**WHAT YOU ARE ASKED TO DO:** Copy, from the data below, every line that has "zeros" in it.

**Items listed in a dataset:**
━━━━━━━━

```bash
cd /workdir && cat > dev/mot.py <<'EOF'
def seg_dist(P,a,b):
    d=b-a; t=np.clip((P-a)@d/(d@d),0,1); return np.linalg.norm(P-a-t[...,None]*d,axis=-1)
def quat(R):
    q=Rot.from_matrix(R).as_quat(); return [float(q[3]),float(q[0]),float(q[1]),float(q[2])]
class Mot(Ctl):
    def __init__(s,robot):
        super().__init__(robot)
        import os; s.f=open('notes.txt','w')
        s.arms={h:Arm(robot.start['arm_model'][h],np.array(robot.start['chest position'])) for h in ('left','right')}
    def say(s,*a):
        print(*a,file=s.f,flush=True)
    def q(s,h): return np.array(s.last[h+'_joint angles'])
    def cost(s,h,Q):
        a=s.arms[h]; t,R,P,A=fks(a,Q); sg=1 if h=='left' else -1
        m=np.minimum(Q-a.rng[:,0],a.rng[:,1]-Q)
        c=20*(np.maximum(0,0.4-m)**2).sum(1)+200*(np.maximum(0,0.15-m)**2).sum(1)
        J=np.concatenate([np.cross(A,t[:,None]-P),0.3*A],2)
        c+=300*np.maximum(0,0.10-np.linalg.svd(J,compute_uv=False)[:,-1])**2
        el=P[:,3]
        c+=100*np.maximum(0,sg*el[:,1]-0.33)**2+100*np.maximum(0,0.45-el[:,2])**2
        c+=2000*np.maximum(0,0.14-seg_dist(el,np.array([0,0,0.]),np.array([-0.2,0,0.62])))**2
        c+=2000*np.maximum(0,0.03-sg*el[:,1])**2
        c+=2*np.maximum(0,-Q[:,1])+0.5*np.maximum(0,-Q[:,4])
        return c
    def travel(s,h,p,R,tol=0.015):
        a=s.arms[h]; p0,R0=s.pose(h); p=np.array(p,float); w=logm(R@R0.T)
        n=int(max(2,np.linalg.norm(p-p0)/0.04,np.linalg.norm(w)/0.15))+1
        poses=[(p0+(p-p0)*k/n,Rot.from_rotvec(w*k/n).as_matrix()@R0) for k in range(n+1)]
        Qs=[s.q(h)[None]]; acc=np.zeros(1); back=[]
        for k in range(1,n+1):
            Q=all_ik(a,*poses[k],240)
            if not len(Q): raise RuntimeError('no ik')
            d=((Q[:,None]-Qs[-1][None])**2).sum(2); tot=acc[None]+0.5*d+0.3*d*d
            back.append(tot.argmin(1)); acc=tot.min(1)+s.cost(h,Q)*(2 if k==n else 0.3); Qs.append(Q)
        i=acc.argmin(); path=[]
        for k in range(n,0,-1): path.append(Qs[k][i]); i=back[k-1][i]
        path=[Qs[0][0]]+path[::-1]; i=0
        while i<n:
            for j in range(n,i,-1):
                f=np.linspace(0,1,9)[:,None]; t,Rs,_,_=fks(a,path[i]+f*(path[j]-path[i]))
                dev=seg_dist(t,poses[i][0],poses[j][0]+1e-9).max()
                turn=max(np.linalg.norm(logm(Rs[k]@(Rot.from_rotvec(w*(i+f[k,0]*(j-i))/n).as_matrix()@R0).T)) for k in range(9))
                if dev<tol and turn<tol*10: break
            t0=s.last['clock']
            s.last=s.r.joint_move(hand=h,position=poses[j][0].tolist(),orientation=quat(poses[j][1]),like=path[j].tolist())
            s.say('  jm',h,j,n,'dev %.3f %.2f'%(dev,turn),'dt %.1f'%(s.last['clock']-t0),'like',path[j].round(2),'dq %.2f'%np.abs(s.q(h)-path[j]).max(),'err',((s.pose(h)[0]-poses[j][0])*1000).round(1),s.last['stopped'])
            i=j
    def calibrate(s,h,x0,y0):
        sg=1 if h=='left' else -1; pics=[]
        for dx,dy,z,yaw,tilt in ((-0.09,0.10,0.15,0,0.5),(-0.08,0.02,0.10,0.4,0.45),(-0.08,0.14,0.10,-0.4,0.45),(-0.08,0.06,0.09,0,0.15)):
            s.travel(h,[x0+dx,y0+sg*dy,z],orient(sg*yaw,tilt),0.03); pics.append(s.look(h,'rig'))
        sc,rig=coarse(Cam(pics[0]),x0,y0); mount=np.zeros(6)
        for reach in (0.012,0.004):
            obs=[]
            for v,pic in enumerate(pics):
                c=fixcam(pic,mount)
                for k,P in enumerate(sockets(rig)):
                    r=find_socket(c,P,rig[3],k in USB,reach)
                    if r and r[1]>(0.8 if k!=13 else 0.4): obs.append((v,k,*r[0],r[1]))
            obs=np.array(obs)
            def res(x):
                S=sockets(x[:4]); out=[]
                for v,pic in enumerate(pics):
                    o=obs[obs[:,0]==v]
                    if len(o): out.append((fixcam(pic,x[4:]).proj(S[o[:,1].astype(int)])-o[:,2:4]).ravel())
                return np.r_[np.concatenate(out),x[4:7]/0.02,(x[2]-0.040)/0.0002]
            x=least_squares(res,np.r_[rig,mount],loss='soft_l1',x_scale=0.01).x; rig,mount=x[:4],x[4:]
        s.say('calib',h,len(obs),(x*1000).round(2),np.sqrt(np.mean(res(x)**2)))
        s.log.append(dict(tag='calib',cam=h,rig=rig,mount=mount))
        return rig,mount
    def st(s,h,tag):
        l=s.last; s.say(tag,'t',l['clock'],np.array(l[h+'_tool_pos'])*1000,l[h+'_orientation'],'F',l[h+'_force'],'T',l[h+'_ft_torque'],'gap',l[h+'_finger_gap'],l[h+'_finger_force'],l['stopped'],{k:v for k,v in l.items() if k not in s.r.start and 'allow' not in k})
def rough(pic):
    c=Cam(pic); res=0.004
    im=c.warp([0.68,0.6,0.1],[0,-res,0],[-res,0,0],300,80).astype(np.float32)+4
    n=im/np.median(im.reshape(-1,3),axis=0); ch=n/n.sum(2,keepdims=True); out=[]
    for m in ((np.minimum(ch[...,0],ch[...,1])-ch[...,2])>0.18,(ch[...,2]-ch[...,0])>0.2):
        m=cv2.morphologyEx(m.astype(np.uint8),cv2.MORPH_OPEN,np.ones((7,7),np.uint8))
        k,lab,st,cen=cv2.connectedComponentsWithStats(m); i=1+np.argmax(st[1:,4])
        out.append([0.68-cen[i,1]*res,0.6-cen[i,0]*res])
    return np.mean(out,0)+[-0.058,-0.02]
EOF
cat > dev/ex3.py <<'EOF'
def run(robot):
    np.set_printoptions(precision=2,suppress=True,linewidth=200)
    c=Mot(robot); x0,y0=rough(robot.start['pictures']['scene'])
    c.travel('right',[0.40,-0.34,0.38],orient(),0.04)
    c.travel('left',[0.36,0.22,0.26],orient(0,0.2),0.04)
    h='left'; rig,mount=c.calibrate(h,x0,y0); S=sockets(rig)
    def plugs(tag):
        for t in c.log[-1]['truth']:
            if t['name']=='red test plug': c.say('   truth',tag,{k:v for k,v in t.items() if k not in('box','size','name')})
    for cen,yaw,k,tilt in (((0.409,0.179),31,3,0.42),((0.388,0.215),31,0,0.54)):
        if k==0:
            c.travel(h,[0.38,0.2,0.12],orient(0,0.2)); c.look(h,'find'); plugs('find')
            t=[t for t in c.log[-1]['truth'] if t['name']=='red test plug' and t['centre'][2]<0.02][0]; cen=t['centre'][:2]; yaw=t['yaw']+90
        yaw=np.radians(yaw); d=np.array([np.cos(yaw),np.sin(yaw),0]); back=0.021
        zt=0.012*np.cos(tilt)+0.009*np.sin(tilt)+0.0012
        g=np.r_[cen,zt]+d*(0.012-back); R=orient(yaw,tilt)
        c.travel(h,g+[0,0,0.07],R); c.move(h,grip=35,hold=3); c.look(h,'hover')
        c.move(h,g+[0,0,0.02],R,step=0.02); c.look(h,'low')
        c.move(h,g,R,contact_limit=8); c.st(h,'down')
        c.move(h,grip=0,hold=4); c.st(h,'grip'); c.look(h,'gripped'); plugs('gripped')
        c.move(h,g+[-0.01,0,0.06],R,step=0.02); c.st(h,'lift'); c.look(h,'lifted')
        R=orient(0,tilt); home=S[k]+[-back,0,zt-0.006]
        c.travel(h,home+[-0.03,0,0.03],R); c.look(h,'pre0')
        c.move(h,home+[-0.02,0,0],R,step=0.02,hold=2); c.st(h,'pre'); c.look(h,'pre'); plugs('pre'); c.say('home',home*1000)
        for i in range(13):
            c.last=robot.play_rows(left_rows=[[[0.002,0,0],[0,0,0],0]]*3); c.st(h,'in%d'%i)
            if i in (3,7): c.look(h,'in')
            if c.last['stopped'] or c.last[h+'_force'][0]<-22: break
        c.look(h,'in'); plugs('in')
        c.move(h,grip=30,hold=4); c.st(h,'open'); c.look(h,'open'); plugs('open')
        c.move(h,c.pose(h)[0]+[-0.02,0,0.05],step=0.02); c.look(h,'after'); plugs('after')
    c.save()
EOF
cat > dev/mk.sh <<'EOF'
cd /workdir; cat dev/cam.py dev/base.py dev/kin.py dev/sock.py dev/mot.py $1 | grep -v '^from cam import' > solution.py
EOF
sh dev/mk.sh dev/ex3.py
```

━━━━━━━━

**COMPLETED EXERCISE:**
        Qs=[s.q(h)[None]]; acc=np.zeros(1); back=[]
        sc,rig=coarse(Cam(pics[0]),x0,y0); mount=np.zeros(6)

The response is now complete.